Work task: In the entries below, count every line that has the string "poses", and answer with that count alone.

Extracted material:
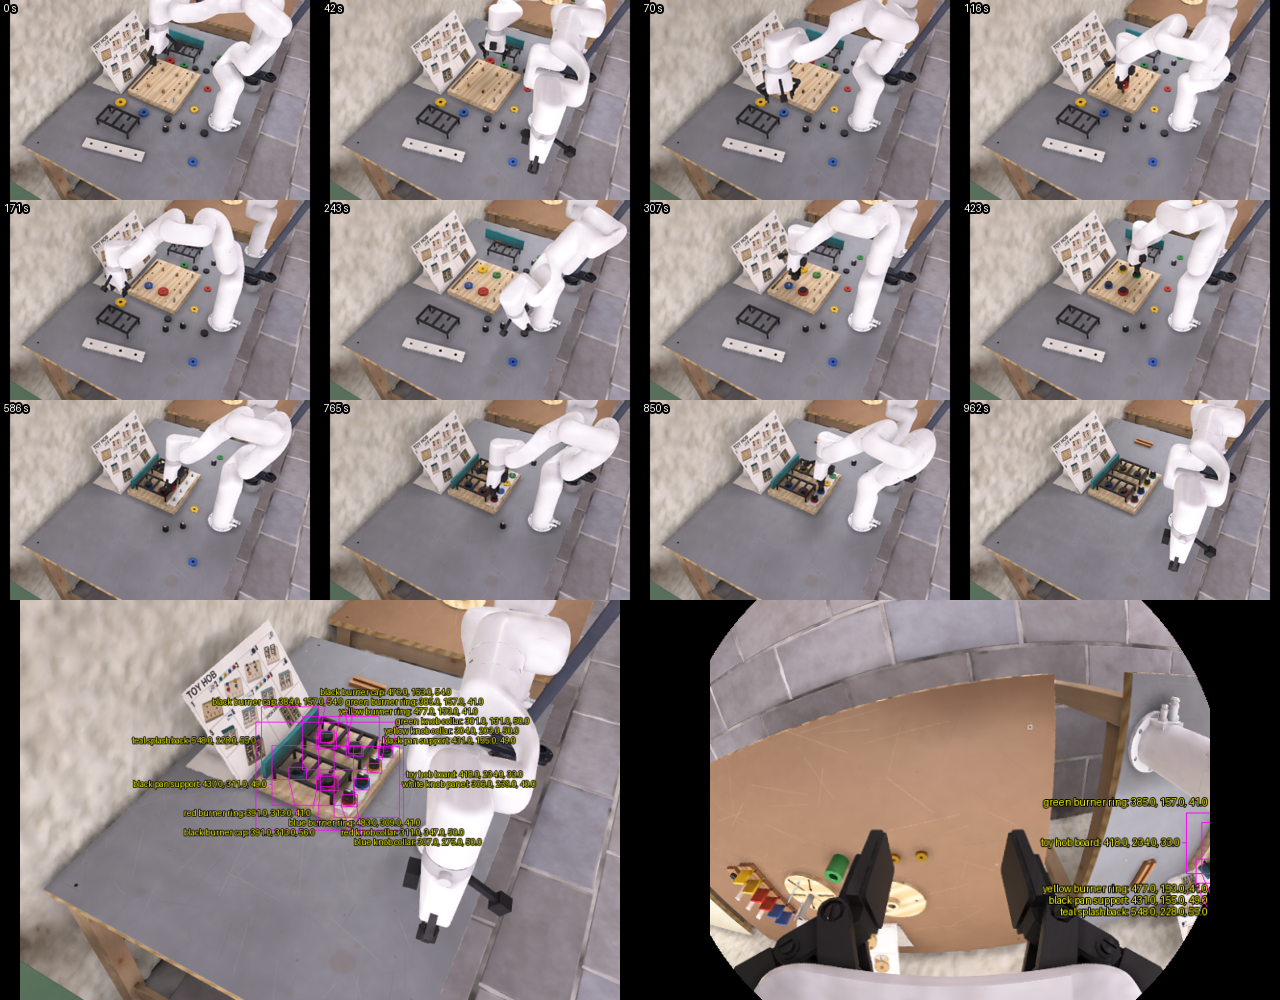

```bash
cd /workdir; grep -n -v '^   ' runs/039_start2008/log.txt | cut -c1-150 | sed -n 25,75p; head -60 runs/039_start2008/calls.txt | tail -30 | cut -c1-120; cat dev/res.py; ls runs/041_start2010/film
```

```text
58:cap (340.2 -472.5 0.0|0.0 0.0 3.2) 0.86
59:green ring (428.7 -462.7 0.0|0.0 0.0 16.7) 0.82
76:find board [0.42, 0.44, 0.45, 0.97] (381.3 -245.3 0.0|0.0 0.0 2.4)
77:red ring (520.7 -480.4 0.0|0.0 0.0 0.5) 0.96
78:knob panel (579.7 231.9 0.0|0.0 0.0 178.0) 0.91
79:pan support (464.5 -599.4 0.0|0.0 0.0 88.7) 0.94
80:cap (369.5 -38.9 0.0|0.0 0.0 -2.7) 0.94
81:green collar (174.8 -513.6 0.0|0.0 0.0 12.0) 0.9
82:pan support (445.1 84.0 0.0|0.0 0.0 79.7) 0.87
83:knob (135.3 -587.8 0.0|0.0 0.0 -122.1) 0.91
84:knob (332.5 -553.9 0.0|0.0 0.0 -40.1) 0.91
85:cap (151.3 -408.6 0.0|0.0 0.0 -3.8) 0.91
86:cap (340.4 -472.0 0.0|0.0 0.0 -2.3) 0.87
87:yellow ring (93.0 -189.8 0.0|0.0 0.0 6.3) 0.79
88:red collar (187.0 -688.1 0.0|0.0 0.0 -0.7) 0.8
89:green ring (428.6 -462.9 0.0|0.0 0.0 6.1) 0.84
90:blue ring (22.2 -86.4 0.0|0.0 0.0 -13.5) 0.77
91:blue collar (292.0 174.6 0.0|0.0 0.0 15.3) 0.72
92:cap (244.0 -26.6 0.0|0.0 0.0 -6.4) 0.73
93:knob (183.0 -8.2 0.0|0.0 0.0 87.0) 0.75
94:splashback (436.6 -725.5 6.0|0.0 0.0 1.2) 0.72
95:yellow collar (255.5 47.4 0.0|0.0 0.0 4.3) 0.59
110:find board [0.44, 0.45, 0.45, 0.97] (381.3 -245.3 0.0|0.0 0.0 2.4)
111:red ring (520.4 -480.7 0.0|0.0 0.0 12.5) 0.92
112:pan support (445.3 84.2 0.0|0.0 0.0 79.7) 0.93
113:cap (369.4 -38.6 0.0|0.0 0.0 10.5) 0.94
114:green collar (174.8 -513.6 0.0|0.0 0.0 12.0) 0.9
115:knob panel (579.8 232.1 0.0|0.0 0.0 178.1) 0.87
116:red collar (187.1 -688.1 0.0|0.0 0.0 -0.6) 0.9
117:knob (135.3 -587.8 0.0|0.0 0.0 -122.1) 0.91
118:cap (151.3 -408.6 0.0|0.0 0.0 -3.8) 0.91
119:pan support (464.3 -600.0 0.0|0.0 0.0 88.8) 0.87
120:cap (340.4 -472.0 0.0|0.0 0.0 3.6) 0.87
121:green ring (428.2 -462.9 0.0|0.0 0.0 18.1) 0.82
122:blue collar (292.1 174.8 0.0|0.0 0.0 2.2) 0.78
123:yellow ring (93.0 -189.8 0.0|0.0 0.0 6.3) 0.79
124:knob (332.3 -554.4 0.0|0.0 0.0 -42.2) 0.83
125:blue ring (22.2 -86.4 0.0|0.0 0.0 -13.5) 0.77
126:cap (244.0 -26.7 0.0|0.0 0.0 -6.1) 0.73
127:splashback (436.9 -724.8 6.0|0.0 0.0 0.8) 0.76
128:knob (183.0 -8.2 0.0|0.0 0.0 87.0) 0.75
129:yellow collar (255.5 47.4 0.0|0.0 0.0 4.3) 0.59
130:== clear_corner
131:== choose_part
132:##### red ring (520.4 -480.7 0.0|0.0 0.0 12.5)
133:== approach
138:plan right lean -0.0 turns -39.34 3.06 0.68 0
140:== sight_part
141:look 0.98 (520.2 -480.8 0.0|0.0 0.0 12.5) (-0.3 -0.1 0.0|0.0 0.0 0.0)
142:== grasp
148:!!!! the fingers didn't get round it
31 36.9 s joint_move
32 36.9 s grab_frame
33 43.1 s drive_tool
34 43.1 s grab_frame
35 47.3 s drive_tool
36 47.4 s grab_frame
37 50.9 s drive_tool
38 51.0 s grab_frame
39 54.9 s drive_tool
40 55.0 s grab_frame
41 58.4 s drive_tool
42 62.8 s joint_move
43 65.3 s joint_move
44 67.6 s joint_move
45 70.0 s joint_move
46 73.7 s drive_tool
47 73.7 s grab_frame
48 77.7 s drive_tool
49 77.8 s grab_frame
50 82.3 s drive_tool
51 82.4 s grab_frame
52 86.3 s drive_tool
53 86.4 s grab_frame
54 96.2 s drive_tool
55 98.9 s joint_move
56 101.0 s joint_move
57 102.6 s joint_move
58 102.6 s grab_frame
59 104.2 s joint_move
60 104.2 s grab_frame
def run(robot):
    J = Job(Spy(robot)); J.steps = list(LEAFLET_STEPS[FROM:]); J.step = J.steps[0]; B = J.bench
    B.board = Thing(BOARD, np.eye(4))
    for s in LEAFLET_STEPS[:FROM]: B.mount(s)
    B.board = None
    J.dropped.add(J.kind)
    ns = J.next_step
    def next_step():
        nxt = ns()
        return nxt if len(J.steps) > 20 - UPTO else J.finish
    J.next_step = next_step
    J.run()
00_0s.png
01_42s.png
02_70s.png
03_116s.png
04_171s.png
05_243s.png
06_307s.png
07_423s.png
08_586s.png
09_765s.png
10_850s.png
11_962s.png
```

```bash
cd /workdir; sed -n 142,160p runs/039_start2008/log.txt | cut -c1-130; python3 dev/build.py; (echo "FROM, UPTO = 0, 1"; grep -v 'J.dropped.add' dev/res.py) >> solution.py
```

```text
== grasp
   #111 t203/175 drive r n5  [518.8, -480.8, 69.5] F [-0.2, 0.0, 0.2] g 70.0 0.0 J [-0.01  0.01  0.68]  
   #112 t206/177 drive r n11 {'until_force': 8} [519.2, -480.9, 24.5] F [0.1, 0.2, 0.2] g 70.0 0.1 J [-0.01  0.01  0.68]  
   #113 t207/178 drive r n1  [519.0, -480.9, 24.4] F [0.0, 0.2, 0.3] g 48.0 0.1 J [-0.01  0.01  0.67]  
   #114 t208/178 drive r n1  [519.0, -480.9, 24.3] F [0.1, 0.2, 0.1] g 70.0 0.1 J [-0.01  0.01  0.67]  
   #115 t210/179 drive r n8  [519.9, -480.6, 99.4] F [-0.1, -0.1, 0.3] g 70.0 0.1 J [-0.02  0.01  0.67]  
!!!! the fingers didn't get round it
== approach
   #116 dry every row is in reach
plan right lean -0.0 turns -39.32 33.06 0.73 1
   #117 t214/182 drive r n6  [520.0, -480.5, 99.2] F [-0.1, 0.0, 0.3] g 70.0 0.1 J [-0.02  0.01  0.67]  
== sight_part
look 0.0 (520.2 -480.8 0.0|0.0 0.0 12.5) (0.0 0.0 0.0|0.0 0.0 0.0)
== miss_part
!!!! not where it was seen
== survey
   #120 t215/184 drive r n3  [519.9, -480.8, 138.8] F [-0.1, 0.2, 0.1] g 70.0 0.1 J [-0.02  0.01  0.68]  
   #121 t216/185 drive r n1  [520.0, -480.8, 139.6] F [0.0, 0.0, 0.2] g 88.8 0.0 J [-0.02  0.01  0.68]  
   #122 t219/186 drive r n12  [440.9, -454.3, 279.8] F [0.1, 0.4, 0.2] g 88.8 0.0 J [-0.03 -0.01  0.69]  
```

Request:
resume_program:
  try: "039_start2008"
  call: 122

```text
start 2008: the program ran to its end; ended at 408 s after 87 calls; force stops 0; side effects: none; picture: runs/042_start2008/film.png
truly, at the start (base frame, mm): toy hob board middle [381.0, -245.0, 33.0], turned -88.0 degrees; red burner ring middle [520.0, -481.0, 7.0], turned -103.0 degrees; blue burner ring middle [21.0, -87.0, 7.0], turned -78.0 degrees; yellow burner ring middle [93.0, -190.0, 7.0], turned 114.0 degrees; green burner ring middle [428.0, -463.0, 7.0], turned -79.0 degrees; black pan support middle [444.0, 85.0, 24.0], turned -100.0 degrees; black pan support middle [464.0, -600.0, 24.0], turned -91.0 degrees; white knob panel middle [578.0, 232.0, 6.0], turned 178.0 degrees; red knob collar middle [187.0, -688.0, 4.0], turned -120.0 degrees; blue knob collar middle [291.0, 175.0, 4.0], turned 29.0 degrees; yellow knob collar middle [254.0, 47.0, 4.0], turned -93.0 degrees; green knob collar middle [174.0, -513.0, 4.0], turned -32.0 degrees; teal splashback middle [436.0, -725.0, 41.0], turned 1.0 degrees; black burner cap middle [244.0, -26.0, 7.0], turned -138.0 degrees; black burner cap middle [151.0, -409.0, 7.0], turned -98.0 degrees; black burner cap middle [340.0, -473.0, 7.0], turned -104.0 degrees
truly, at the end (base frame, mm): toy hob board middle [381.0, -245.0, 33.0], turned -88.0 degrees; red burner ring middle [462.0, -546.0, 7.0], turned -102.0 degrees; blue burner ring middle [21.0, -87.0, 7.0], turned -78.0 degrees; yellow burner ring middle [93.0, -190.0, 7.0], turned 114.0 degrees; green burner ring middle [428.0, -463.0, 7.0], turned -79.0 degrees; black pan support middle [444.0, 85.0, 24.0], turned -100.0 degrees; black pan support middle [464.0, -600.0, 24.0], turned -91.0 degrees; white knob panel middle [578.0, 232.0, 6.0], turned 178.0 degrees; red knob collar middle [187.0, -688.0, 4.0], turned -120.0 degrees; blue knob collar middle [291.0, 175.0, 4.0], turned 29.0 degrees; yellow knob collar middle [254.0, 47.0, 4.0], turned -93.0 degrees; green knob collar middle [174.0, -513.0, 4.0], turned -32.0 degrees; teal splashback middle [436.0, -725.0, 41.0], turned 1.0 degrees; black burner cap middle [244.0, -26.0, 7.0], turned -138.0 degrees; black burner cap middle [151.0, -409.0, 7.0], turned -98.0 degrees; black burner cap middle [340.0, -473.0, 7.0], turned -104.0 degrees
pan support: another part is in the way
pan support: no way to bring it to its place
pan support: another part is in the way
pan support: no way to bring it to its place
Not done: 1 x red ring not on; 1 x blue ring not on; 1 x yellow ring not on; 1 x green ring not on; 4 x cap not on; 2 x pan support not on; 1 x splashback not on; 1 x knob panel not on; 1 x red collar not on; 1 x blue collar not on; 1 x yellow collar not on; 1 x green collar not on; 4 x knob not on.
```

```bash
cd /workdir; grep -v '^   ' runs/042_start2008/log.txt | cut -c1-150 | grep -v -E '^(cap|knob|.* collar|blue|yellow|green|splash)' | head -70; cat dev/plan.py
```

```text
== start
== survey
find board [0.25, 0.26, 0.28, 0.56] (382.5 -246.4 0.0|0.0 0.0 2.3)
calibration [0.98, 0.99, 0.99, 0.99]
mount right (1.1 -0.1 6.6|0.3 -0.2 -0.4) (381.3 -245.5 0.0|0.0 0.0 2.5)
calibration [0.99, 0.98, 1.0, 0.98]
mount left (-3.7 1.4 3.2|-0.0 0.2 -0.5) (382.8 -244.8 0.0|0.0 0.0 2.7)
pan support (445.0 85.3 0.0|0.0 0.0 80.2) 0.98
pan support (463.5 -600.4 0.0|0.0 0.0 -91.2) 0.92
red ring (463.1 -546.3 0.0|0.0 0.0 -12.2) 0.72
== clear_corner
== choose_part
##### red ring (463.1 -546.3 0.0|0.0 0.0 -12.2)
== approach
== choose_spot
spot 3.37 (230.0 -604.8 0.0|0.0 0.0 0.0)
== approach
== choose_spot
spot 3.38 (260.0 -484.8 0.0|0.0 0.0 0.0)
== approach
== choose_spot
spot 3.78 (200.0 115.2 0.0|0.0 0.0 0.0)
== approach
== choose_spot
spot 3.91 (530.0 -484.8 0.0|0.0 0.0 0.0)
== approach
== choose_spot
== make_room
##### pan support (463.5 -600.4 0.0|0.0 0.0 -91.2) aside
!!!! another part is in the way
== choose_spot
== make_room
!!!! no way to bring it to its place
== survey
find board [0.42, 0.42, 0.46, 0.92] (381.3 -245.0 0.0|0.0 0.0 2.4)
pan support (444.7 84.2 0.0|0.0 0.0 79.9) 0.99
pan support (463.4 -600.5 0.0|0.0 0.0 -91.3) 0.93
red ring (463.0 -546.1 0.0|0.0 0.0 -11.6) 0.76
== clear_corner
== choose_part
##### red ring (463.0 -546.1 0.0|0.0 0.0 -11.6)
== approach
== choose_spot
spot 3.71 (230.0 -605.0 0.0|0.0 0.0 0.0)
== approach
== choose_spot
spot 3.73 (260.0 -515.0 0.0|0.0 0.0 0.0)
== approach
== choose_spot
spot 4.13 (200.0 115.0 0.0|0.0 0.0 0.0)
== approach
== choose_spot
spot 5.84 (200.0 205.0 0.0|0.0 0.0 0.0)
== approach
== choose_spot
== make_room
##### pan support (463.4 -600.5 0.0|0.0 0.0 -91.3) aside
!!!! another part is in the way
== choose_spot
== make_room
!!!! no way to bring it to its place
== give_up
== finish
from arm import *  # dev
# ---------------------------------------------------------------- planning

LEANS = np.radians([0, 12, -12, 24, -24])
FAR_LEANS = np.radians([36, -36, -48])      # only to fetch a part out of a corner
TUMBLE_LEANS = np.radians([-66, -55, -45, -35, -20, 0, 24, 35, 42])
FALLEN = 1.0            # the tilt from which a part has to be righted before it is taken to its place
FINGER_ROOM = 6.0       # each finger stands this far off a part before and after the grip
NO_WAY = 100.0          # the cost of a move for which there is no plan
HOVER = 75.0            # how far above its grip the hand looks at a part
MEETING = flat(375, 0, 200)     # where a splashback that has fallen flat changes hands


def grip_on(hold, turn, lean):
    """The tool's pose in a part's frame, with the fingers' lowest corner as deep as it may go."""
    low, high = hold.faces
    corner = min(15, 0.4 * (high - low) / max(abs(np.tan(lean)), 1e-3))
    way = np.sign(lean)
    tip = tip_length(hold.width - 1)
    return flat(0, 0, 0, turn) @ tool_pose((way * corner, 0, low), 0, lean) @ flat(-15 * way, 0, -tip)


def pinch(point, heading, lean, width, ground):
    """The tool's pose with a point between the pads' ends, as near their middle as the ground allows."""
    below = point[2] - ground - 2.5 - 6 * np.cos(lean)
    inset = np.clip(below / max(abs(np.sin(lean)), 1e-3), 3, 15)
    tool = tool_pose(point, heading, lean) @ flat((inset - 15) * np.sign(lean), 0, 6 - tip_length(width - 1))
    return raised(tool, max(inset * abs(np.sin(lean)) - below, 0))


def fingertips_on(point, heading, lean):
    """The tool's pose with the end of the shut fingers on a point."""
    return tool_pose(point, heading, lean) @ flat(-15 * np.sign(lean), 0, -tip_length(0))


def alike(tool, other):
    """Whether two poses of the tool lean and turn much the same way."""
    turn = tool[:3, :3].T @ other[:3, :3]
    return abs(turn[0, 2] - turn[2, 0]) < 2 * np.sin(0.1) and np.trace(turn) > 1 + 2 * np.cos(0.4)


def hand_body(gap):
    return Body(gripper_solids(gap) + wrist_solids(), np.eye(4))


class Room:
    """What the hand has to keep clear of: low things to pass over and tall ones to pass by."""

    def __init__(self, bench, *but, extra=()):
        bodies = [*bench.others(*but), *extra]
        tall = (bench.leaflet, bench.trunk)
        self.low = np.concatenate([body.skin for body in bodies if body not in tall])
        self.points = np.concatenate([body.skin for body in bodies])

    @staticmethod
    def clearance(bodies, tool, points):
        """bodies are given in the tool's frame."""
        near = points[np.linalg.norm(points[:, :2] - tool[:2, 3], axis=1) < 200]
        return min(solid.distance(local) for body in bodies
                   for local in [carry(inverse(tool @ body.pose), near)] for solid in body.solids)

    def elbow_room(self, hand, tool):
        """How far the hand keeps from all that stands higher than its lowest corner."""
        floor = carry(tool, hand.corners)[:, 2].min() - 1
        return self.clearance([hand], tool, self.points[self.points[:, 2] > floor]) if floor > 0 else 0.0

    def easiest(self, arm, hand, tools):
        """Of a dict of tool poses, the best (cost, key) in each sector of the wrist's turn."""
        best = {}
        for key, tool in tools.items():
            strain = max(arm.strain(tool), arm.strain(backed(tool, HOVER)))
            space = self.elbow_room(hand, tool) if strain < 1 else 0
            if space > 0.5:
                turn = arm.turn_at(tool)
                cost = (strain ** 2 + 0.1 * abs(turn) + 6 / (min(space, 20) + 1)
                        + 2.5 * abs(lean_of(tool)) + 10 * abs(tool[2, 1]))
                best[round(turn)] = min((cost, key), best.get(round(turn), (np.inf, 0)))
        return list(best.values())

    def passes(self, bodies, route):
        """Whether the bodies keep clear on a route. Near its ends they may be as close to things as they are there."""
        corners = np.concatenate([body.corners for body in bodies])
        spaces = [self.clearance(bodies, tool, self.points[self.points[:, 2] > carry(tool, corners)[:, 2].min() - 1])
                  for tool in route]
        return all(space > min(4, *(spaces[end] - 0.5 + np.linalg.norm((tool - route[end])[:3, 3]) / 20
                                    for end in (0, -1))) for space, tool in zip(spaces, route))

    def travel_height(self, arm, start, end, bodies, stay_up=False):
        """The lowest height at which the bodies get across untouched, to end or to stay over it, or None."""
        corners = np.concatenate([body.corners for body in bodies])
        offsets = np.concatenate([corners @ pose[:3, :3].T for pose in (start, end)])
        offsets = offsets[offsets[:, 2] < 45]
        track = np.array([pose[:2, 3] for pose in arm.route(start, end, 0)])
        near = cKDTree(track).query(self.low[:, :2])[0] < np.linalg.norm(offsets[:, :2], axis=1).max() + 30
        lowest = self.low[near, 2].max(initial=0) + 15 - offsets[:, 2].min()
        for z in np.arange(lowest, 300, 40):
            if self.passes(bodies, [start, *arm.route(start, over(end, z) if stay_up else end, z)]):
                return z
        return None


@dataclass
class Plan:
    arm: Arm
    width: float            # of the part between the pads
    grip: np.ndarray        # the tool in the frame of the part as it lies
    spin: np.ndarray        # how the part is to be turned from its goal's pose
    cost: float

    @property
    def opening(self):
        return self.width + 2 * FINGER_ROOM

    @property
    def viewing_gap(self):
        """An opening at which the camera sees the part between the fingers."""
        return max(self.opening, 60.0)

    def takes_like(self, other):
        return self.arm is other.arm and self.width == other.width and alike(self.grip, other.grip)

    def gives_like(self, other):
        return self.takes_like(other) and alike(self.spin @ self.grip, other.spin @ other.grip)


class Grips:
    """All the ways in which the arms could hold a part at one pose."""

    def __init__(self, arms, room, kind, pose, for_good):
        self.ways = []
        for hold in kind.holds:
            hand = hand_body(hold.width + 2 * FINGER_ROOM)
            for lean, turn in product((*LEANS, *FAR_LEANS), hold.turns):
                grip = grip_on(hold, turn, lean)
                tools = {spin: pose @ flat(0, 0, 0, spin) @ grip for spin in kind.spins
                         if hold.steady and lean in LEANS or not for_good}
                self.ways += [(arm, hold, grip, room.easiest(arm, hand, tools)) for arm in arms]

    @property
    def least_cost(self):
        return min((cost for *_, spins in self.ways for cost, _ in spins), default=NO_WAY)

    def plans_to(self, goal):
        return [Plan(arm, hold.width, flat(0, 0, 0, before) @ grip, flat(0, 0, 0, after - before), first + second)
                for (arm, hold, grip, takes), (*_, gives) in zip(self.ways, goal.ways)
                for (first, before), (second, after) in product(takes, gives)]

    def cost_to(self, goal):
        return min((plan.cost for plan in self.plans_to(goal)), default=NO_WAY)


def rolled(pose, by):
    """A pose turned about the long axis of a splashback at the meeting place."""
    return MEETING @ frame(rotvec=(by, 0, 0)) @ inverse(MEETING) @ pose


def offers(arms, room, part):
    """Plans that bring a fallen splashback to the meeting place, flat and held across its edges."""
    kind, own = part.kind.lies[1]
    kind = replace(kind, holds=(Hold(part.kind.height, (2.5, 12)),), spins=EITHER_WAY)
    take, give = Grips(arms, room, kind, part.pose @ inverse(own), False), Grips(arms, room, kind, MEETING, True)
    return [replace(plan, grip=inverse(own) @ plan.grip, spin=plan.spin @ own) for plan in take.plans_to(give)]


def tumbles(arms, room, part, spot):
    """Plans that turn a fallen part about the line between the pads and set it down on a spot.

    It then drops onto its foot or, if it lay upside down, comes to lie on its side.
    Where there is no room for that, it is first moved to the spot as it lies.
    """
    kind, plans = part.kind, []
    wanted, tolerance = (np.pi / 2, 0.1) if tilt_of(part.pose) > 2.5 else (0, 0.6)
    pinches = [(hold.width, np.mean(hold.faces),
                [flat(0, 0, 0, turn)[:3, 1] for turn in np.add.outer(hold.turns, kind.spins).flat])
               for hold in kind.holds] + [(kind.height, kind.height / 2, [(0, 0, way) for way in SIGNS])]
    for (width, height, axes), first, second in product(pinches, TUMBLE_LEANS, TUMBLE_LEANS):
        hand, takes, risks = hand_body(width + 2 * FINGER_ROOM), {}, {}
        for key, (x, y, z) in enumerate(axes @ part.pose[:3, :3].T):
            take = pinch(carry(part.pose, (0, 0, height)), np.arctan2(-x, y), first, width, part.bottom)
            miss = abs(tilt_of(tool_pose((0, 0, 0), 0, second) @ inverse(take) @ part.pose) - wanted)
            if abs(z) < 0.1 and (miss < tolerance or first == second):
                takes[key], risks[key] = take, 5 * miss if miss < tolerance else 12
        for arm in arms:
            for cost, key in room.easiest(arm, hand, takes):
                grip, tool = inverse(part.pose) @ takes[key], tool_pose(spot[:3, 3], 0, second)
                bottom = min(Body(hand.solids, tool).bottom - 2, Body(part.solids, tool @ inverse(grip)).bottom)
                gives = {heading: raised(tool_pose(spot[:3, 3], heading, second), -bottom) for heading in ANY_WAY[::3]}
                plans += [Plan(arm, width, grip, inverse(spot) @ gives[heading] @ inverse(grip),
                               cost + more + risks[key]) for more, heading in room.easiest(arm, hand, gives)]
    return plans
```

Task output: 2